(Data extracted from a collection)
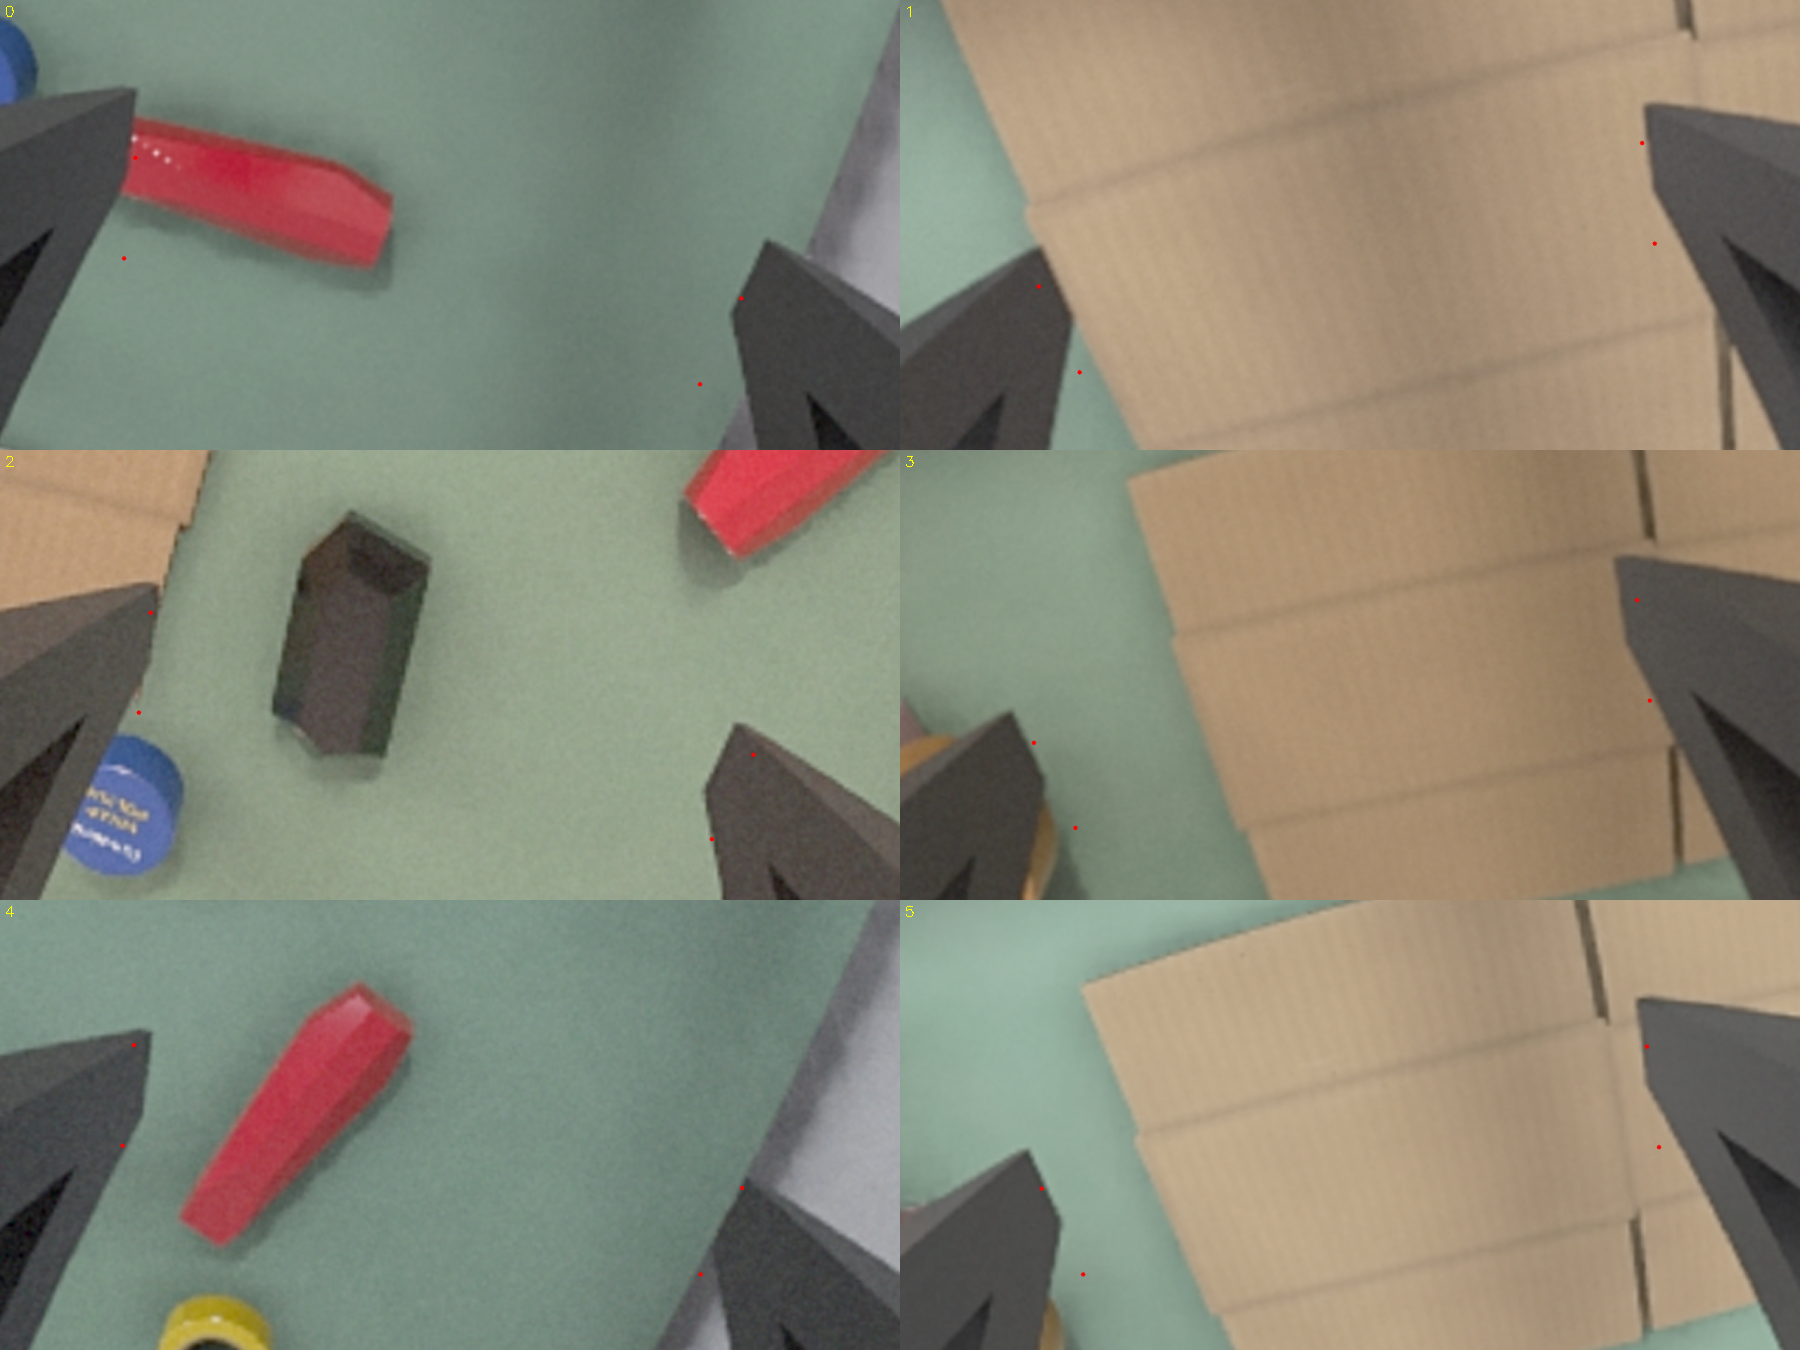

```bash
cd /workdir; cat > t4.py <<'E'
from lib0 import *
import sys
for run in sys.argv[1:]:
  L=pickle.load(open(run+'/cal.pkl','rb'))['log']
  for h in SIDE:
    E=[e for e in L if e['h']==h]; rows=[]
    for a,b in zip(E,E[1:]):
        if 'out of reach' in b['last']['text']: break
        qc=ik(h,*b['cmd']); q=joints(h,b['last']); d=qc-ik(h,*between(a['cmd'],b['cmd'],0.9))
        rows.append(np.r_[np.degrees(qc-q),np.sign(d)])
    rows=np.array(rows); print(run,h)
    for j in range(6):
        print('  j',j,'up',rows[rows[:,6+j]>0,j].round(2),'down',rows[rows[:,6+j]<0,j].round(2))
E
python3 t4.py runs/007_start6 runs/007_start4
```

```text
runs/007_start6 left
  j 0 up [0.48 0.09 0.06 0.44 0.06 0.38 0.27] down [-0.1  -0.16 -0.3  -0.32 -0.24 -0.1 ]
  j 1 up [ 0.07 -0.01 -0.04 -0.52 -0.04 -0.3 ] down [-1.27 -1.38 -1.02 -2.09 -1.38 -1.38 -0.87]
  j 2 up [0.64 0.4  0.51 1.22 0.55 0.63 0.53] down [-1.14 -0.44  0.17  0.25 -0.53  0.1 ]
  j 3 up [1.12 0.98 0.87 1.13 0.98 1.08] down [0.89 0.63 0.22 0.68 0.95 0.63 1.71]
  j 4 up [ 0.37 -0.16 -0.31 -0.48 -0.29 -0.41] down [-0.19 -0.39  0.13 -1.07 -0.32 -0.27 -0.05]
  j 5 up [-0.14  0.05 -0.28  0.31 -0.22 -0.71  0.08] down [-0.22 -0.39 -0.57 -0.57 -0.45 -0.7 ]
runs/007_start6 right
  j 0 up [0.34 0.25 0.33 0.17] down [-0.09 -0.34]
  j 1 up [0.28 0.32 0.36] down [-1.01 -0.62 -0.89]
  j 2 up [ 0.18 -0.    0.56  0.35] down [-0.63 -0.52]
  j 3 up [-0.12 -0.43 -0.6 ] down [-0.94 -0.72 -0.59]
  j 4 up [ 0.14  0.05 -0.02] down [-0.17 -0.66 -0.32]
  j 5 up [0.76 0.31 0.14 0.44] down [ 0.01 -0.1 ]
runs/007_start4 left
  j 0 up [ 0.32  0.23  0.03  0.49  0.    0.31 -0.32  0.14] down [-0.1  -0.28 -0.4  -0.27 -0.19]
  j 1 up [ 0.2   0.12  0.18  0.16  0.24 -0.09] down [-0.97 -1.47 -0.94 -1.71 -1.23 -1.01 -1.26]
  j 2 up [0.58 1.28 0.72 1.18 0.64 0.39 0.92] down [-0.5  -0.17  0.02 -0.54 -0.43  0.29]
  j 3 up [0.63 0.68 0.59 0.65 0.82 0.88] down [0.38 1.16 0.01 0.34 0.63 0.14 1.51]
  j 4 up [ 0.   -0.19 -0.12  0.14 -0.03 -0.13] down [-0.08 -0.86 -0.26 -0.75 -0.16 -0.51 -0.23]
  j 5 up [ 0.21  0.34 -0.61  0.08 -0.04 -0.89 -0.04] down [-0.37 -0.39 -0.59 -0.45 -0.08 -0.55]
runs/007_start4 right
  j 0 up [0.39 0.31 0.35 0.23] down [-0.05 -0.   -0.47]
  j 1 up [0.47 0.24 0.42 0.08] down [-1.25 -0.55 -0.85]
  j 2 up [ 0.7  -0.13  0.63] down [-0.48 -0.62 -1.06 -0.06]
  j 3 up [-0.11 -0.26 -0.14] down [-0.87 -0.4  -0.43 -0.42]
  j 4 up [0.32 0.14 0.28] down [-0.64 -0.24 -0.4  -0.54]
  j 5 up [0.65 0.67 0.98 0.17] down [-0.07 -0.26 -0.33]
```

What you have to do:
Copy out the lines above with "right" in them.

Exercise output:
runs/007_start6 right
runs/007_start4 right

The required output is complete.